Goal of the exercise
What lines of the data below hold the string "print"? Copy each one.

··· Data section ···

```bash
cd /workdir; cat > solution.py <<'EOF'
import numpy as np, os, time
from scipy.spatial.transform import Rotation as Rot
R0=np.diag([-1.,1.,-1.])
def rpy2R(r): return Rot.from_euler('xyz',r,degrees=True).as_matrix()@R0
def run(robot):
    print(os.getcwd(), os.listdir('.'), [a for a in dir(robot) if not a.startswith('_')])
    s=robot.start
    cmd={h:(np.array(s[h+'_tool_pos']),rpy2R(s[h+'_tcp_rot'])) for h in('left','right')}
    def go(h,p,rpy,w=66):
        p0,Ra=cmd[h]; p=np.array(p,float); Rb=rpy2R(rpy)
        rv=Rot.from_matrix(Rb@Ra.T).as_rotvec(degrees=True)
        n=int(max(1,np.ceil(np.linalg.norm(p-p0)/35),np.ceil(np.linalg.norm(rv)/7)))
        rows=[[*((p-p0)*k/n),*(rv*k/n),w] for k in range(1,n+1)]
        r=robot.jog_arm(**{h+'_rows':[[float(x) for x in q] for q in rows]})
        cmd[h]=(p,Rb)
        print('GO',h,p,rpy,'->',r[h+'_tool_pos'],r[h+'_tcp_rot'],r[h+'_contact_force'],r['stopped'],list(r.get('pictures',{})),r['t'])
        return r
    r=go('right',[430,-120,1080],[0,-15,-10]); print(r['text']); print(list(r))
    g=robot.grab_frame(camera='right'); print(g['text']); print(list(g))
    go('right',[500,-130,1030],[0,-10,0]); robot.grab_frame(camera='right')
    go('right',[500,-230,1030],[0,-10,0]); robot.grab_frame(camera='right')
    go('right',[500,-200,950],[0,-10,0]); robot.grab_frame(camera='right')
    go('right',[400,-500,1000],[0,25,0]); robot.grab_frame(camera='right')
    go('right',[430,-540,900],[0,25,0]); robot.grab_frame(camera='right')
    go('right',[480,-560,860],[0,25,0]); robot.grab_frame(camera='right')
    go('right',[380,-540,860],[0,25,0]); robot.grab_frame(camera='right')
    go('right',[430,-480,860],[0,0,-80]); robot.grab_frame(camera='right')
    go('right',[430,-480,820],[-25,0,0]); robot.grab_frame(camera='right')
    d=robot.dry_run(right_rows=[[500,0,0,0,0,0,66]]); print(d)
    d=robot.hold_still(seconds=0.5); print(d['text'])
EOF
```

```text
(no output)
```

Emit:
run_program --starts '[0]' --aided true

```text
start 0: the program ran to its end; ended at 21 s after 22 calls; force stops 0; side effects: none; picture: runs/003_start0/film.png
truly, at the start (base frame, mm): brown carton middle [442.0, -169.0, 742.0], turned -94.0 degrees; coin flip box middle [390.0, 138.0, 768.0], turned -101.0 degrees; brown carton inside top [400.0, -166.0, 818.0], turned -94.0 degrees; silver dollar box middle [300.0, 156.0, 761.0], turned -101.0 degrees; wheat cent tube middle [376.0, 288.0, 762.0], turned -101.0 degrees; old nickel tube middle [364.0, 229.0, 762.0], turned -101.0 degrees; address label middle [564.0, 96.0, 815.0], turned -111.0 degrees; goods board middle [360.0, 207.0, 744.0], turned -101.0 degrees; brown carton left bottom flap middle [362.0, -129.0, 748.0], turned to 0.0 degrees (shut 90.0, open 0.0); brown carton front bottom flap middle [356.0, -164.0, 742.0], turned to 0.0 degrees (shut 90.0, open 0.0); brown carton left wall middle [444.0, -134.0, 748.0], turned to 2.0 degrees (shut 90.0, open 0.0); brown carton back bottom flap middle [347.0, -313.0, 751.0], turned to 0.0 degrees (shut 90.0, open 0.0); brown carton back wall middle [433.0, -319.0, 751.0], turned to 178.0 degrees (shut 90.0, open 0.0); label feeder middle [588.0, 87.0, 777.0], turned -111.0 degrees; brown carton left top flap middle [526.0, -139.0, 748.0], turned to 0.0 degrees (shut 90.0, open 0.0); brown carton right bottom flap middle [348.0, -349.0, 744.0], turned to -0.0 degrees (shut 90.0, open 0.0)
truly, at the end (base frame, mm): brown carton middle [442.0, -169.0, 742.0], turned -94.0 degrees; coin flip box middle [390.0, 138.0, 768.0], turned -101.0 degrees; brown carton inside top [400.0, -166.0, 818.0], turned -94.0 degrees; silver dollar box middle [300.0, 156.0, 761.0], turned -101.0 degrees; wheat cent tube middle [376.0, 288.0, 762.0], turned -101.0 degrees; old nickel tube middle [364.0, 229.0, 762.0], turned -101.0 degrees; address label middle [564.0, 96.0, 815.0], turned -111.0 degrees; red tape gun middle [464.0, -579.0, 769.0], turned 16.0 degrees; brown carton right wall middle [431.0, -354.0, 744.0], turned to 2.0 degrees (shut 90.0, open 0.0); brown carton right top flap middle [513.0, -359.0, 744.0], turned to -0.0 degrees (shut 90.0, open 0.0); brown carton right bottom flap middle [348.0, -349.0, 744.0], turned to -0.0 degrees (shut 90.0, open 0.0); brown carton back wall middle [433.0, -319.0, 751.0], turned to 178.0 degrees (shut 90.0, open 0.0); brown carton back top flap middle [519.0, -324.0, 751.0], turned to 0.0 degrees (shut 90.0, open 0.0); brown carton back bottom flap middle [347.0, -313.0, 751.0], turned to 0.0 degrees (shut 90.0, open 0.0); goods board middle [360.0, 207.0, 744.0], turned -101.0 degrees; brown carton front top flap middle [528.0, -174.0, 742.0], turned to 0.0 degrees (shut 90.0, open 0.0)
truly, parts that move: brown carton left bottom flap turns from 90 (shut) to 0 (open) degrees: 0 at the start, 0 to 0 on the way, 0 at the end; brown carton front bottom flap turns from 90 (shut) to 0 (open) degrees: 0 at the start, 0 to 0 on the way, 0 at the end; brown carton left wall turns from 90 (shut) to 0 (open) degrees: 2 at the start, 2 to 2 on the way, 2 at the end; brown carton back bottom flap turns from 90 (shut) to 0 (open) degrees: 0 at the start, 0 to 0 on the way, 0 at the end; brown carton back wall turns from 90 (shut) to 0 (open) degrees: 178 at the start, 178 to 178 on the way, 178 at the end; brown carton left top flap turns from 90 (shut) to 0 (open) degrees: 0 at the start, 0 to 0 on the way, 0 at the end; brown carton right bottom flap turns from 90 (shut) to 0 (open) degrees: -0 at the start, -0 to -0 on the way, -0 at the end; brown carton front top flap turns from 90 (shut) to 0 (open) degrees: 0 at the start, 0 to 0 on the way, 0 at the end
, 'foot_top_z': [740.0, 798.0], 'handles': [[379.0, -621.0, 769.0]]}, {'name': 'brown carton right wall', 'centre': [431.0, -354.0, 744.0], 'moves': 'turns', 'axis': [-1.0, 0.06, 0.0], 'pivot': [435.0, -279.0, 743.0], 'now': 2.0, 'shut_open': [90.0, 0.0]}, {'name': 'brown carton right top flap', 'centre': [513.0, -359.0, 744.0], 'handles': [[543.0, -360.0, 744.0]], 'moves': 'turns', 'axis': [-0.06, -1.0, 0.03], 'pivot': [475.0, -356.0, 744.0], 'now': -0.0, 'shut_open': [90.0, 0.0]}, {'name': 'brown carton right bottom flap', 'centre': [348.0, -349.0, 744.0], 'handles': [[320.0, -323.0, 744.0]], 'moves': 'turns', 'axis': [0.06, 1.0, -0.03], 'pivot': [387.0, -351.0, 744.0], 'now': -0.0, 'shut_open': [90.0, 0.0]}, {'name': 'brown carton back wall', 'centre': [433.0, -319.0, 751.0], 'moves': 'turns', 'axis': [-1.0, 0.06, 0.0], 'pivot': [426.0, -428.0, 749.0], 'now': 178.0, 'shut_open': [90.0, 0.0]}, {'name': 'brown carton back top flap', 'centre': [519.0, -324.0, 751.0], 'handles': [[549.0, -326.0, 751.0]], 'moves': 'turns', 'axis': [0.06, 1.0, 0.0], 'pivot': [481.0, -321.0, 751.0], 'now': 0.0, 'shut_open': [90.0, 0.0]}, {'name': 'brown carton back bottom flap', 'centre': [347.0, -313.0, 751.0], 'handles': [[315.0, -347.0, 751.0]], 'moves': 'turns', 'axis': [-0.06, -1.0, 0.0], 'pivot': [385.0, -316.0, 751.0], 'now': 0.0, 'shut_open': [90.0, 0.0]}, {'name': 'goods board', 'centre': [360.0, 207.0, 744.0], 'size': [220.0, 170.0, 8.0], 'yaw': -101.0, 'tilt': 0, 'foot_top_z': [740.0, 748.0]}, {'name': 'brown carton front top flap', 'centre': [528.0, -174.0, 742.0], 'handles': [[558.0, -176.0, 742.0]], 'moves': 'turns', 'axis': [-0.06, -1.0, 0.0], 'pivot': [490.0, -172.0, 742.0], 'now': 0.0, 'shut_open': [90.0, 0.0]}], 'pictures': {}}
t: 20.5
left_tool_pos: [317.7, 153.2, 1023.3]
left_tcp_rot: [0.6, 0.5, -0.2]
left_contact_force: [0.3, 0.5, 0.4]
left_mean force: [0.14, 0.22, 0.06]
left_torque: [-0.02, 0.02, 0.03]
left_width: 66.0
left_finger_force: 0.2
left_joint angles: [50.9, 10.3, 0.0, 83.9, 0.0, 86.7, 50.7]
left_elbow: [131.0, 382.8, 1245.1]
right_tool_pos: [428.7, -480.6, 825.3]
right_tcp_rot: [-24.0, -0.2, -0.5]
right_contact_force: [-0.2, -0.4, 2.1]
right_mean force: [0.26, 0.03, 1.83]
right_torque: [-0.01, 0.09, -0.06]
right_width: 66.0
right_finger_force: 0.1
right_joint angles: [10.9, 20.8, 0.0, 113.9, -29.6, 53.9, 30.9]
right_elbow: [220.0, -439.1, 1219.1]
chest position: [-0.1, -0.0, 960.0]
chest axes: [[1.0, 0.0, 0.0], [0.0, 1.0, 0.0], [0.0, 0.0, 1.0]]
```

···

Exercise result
    print(os.getcwd(), os.listdir('.'), [a for a in dir(robot) if not a.startswith('_')])
        print('GO',h,p,rpy,'->',r[h+'_tool_pos'],r[h+'_tcp_rot'],r[h+'_contact_force'],r['stopped'],list(r.get('pictures',{})),r['t'])
    r=go('right',[430,-120,1080],[0,-15,-10]); print(r['text']); print(list(r))
    g=robot.grab_frame(camera='right'); print(g['text']); print(list(g))
    d=robot.dry_run(right_rows=[[500,0,0,0,0,0,66]]); print(d)
    d=robot.hold_still(seconds=0.5); print(d['text'])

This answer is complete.